- Born: October 9, 1915 Haverhill, Massachusetts, US
- Died: July 11, 1979 (aged 63) Cambridge, Massachusetts, US
- Other names: Jim Crockett, Jim Underwood Crockett
- Occupations: Gardener, TV host
- Children: 4

= James Underwood Crockett =

American television personality (1915–1979)

James Underwood Crockett (October 9, 1915 - July 11, 1979) was a celebrity gardener and author. Crockett is known as the original host of The Victory Garden on PBS television.

== Early life ==
October 9, 1915, Crockett was born in Haverhill, Massachusetts. Crockett's father was Earle Royce Crockett. Crockett's mother was Inez Underwood Crockett.

== Education ==
Crockett studied horticulture at University of Massachusetts and was a member of the Alpha Tau Gamma Fraternity. In Texas, Crockett studied horticulture at Texas Agriculture and Mechanical College. In 1935, Crockett graduated from Stockbridge School of Agriculture in Amherst, Massachusetts.

== Career ==
In the 1940s during World War II, Crockett served in the U.S. Navy in the Pacific Theater.

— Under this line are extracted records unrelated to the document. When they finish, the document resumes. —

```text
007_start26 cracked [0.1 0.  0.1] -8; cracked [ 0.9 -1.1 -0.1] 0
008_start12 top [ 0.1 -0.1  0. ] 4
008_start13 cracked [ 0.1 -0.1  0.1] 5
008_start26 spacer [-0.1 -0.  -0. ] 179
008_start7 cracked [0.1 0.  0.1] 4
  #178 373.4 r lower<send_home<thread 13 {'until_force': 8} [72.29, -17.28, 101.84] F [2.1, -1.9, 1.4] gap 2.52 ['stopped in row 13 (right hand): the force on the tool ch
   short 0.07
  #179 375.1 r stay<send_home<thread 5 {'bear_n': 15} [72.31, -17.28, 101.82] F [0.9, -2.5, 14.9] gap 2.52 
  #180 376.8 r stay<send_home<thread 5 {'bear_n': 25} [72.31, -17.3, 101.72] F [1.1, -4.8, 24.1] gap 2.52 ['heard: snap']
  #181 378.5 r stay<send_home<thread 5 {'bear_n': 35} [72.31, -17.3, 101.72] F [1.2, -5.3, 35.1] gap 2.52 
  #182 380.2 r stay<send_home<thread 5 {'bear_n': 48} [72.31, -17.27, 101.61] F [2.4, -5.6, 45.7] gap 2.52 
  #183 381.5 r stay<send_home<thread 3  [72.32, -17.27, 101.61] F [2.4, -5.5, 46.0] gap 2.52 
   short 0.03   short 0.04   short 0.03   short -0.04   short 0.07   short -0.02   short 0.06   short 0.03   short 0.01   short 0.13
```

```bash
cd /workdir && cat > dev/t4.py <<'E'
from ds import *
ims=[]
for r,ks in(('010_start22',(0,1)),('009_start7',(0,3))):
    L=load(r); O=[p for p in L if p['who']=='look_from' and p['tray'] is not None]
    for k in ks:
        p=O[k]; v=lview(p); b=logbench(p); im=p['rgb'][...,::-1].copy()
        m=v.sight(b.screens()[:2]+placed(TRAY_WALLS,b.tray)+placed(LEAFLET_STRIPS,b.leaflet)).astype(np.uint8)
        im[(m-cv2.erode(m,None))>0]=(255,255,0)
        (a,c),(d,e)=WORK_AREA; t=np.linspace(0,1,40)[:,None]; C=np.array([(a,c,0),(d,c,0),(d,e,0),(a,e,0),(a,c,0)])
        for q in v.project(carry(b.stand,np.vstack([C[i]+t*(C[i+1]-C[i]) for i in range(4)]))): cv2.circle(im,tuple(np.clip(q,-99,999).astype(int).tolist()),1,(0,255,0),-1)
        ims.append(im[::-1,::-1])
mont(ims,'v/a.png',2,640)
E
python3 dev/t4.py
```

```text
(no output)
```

In April 1975, Crockett became the original host of PBS's The Victory Garden, then called Crockett's Victory Garden. Crockett had been chosen by producer Russell Morash because he had previously written several gardening books. The show debuted on April 16, 1975, and was focused on gardening at home. The garden was located outside WGBH's studios in Allston, Massachusetts.

== Works ==
Crockett's gardening works included many volumes of the Time-Life Encyclopedia of Gardening, including Wildflower Gardening, Perennials, and Flowering Shrubs. He later wrote three books of gardening advice based on the popular and much-loved PBS television series; the first, also called Crockett's Victory Garden, is a general–purpose guide to gardening, treating vegetables, and caring for outside flowers and houseplants. Its approach was unique among garden books, in that it was organized not by the plants in the garden but by the calendar—by the jobs required of you by your garden each month of the year. The second, Crockett's Indoor Garden, is a guide to taking care of houseplants. The third book, Crockett's Flower Garden, is devoted entirely to outdoor flowers. All three books are organized according to an annual calendar, detailing the tasks to be performed throughout the year.

== Personal life ==
In 1943, Crockett married Margaret Williams. In 1940s, they moved to San Francisco, California.

After Crockett's active military service, he and his family moved to Concord, Massachusetts. Crockett and his wife had four children, Carol, Robert, Jean and Mary.

On July 11, 1979, Crockett died from cancer on holiday in Jamaica. He was 63.
Crockett is buried at Sleepy Hollow Cemetery in Concord, Massachusetts.

=== Legacy ===
- Jim Crockett Memorial Garden at Elm Bank in Wellesley, Massachusetts.